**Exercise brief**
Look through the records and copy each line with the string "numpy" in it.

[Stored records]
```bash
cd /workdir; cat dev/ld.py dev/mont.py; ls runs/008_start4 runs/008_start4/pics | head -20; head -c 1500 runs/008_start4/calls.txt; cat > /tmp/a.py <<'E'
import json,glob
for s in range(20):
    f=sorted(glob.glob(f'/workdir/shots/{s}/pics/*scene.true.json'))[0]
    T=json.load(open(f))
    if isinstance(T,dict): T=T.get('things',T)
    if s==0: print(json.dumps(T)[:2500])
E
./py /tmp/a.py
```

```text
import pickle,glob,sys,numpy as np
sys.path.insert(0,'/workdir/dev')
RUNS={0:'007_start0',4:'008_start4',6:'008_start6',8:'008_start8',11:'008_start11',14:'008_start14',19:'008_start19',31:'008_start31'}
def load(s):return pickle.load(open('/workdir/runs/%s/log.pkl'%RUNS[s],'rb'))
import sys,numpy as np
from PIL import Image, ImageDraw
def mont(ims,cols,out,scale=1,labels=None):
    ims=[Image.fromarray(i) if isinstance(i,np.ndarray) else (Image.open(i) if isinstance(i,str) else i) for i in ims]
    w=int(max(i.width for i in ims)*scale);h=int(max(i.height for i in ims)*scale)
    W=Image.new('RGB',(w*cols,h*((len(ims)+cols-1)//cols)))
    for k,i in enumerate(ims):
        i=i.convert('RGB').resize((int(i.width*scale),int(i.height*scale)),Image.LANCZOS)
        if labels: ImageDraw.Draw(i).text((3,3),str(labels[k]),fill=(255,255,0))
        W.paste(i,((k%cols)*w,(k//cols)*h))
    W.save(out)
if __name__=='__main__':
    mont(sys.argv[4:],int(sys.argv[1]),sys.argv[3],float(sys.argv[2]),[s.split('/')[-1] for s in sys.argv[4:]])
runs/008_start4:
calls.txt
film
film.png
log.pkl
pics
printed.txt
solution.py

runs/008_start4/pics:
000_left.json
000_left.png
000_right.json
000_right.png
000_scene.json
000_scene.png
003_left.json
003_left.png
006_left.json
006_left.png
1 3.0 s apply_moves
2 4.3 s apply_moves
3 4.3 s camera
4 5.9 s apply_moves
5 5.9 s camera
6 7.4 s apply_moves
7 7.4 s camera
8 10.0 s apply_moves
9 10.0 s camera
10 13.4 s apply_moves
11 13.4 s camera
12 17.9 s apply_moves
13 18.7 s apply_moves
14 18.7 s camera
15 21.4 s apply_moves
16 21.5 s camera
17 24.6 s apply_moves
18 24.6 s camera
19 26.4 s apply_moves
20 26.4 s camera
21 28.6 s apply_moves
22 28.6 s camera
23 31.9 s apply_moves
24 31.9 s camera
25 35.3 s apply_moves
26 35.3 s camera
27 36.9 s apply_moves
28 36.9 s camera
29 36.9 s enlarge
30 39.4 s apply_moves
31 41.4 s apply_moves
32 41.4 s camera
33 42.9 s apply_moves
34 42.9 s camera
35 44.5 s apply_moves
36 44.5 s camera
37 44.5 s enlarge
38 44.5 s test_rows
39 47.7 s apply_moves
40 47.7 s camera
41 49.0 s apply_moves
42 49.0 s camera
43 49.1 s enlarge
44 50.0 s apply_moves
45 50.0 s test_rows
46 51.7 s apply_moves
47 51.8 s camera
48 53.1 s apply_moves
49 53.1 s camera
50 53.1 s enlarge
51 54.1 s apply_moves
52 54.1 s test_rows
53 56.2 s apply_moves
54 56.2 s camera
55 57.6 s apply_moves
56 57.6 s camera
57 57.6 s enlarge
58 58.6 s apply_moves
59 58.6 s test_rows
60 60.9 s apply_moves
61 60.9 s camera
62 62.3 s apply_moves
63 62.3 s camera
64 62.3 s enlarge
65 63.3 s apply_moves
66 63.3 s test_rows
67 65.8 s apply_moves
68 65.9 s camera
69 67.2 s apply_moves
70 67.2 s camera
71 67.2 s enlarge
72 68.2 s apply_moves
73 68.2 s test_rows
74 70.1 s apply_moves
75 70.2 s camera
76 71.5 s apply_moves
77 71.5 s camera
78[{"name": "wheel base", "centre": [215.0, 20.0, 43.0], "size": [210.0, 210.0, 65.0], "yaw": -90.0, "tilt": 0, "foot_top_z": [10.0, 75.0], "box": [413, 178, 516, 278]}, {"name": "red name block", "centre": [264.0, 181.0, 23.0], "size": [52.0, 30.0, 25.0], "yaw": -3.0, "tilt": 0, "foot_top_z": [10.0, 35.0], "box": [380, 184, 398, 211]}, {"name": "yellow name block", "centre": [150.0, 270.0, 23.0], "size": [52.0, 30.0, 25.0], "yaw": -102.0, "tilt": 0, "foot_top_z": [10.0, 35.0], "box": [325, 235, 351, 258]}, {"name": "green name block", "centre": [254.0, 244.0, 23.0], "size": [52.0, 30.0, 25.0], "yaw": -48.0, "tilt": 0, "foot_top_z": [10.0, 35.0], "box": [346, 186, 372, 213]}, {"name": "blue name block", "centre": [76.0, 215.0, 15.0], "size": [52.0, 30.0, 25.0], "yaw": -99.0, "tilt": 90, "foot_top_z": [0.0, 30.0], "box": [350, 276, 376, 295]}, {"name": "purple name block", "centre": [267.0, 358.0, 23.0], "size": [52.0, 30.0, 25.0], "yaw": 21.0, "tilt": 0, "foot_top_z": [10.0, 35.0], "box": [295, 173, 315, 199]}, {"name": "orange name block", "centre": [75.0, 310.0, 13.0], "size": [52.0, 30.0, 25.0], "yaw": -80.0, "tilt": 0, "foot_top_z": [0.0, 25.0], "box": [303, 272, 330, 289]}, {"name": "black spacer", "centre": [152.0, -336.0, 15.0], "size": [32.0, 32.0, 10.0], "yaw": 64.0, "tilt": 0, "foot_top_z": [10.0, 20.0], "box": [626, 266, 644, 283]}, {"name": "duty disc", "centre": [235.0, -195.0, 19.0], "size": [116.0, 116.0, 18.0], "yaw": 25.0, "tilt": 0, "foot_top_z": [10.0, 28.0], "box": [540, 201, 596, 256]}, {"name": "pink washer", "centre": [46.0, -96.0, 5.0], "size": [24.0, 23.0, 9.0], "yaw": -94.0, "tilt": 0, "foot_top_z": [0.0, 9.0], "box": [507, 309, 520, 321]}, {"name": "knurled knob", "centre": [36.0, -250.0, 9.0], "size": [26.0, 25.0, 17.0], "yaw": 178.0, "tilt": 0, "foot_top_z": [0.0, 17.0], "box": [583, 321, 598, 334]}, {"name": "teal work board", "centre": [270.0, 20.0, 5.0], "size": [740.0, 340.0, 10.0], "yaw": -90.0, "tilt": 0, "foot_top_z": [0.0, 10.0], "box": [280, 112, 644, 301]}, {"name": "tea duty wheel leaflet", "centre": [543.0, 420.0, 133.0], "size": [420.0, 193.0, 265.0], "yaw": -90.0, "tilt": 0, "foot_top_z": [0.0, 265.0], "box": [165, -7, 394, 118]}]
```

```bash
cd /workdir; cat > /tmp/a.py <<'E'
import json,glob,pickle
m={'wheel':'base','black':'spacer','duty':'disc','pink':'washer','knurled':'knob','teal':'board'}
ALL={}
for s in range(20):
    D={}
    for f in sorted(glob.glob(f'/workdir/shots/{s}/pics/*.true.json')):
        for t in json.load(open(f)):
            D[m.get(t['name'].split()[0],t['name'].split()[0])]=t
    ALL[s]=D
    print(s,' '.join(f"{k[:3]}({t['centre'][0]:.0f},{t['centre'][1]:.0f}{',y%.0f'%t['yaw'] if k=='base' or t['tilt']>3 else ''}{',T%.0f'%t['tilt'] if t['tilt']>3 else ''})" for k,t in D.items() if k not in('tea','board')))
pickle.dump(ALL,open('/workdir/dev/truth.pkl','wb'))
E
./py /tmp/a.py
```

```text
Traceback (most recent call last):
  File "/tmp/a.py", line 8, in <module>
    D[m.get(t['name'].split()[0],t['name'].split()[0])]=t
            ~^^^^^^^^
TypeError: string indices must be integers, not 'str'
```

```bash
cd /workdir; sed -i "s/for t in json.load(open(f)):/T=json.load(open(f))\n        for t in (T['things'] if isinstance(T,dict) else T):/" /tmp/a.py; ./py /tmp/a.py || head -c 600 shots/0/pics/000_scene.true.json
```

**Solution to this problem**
import pickle,glob,sys,numpy as np
import sys,numpy as np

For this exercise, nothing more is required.